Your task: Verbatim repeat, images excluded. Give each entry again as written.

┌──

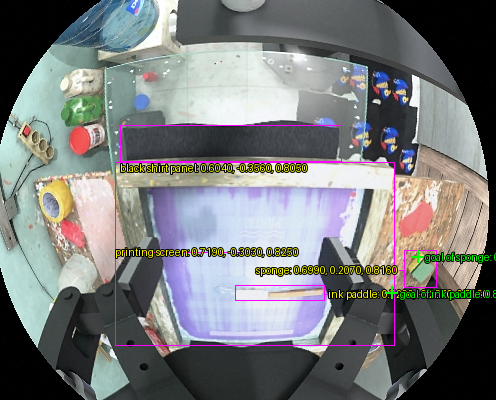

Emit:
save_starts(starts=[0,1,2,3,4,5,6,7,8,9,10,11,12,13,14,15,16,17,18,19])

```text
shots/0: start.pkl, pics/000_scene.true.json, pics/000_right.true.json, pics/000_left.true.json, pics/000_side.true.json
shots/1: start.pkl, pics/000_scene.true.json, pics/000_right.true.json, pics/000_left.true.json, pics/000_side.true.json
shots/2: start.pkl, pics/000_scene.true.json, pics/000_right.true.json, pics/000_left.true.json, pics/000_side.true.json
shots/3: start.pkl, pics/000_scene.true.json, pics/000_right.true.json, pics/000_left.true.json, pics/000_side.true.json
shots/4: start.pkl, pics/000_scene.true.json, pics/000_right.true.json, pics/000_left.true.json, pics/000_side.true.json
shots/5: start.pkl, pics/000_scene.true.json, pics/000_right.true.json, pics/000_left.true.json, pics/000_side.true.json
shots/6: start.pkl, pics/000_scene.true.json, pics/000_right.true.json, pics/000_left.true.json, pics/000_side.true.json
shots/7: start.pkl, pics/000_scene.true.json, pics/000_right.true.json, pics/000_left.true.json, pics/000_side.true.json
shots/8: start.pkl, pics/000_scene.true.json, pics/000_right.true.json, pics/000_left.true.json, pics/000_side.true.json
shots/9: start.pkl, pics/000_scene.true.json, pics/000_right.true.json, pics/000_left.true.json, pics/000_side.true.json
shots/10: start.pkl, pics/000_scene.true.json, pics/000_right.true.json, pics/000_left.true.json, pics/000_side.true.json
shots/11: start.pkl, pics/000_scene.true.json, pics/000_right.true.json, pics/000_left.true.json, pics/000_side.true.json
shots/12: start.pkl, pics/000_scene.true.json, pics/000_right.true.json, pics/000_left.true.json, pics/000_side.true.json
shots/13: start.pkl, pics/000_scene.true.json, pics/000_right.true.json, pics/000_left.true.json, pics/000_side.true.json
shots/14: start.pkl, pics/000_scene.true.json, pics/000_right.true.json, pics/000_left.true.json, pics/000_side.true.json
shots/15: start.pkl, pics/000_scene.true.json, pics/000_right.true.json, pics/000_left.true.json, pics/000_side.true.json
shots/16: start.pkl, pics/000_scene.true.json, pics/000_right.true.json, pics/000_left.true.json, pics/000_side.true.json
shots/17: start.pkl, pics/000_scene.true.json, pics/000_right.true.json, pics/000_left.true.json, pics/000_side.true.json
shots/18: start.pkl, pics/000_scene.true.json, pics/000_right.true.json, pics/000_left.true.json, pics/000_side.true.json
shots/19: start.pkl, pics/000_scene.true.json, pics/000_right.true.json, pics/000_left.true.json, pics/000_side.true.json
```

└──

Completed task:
Emit:
save_starts(starts=[0,1,2,3,4,5,6,7,8,9,10,11,12,13,14,15,16,17,18,19])

```text
shots/0: start.pkl, pics/000_scene.true.json, pics/000_right.true.json, pics/000_left.true.json, pics/000_side.true.json
shots/1: start.pkl, pics/000_scene.true.json, pics/000_right.true.json, pics/000_left.true.json, pics/000_side.true.json
shots/2: start.pkl, pics/000_scene.true.json, pics/000_right.true.json, pics/000_left.true.json, pics/000_side.true.json
shots/3: start.pkl, pics/000_scene.true.json, pics/000_right.true.json, pics/000_left.true.json, pics/000_side.true.json
shots/4: start.pkl, pics/000_scene.true.json, pics/000_right.true.json, pics/000_left.true.json, pics/000_side.true.json
shots/5: start.pkl, pics/000_scene.true.json, pics/000_right.true.json, pics/000_left.true.json, pics/000_side.true.json
shots/6: start.pkl, pics/000_scene.true.json, pics/000_right.true.json, pics/000_left.true.json, pics/000_side.true.json
shots/7: start.pkl, pics/000_scene.true.json, pics/000_right.true.json, pics/000_left.true.json, pics/000_side.true.json
shots/8: start.pkl, pics/000_scene.true.json, pics/000_right.true.json, pics/000_left.true.json, pics/000_side.true.json
shots/9: start.pkl, pics/000_scene.true.json, pics/000_right.true.json, pics/000_left.true.json, pics/000_side.true.json
shots/10: start.pkl, pics/000_scene.true.json, pics/000_right.true.json, pics/000_left.true.json, pics/000_side.true.json
shots/11: start.pkl, pics/000_scene.true.json, pics/000_right.true.json, pics/000_left.true.json, pics/000_side.true.json
shots/12: start.pkl, pics/000_scene.true.json, pics/000_right.true.json, pics/000_left.true.json, pics/000_side.true.json
shots/13: start.pkl, pics/000_scene.true.json, pics/000_right.true.json, pics/000_left.true.json, pics/000_side.true.json
shots/14: start.pkl, pics/000_scene.true.json, pics/000_right.true.json, pics/000_left.true.json, pics/000_side.true.json
shots/15: start.pkl, pics/000_scene.true.json, pics/000_right.true.json, pics/000_left.true.json, pics/000_side.true.json
shots/16: start.pkl, pics/000_scene.true.json, pics/000_right.true.json, pics/000_left.true.json, pics/000_side.true.json
shots/17: start.pkl, pics/000_scene.true.json, pics/000_right.true.json, pics/000_left.true.json, pics/000_side.true.json
shots/18: start.pkl, pics/000_scene.true.json, pics/000_right.true.json, pics/000_left.true.json, pics/000_side.true.json
shots/19: start.pkl, pics/000_scene.true.json, pics/000_right.true.json, pics/000_left.true.json, pics/000_side.true.json
```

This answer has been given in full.